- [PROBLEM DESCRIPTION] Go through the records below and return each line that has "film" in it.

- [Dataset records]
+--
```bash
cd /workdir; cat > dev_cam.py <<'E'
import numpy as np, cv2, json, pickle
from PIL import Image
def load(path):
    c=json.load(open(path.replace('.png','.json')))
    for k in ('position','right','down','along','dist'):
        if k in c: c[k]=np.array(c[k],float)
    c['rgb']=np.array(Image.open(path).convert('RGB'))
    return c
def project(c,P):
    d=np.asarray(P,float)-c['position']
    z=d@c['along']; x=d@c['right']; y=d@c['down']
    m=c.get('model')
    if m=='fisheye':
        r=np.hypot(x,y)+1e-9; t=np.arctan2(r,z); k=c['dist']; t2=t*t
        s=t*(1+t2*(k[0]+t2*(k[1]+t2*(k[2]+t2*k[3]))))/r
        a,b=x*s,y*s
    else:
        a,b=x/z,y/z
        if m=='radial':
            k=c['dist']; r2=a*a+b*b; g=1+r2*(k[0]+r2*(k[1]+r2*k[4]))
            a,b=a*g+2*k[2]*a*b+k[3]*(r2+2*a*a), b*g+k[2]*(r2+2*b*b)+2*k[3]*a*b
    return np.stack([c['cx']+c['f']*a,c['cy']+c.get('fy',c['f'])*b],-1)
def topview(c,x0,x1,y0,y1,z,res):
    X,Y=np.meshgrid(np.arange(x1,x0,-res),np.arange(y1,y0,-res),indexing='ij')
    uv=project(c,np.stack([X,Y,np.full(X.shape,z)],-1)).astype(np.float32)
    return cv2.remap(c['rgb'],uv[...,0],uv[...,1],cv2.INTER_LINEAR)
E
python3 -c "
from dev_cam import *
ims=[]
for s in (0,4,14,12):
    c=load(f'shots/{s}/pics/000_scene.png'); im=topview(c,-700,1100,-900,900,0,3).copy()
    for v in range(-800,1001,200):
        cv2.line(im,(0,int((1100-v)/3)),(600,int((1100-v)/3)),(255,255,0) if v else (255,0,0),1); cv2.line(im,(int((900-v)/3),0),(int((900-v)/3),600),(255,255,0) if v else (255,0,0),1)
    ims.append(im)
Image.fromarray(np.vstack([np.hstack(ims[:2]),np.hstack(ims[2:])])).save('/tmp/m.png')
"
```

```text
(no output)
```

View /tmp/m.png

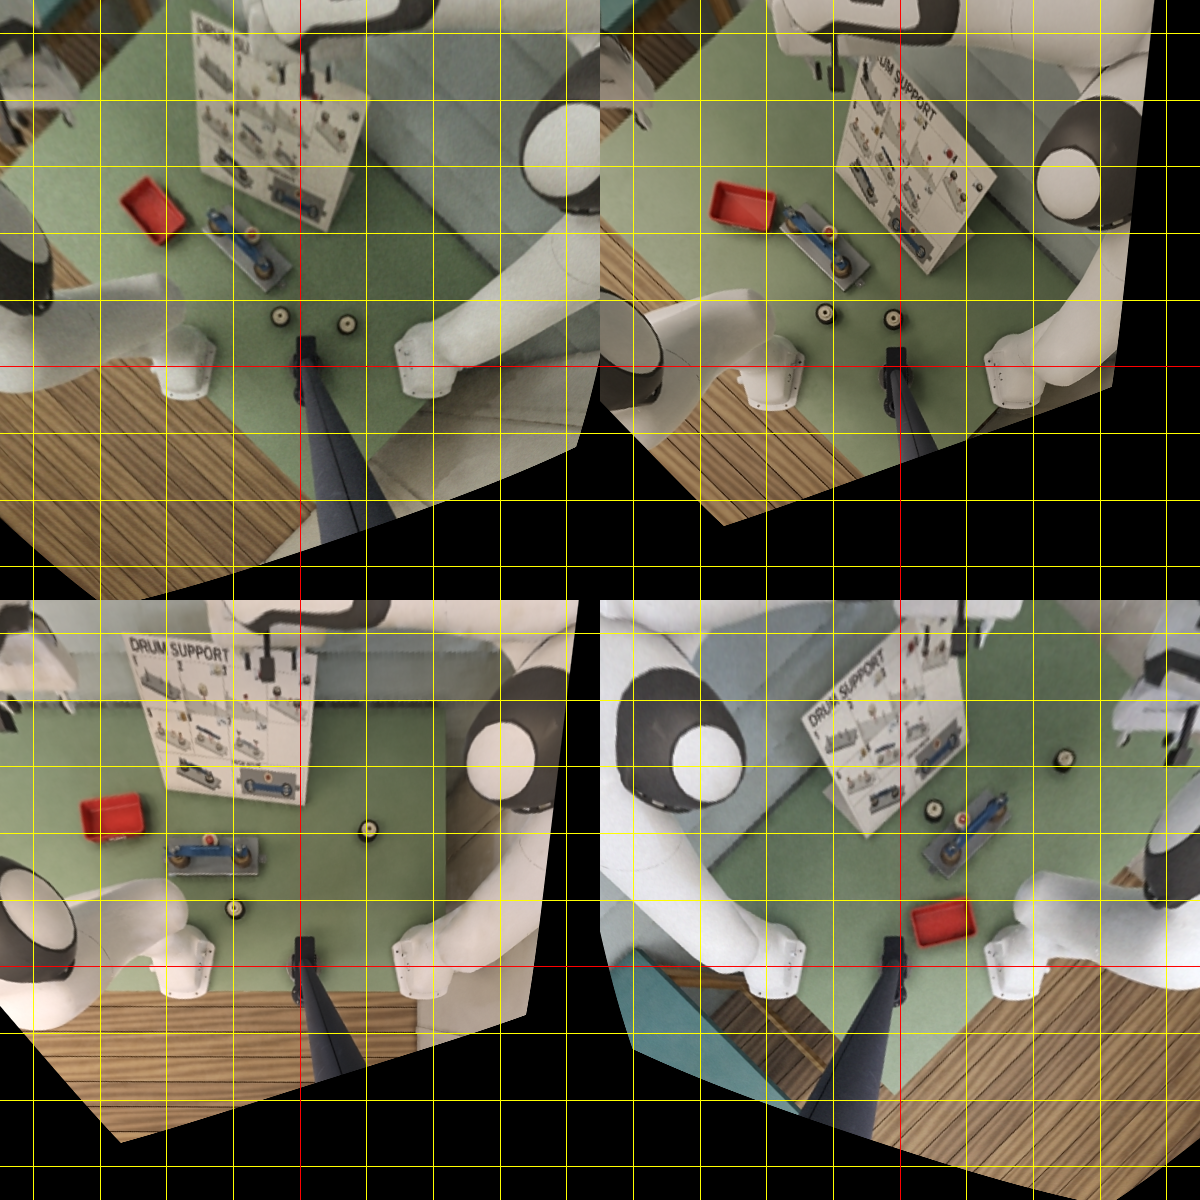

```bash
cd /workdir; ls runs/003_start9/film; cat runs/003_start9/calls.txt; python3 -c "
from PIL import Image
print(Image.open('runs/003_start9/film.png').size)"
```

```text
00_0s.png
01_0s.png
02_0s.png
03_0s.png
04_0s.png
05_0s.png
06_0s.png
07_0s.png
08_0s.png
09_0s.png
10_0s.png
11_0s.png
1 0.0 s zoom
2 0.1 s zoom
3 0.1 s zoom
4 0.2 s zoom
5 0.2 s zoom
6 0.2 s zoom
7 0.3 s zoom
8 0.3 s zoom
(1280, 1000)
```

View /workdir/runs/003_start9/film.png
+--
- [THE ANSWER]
cd /workdir; ls runs/003_start9/film; cat runs/003_start9/calls.txt; python3 -c "
print(Image.open('runs/003_start9/film.png').size)"
View /workdir/runs/003_start9/film.png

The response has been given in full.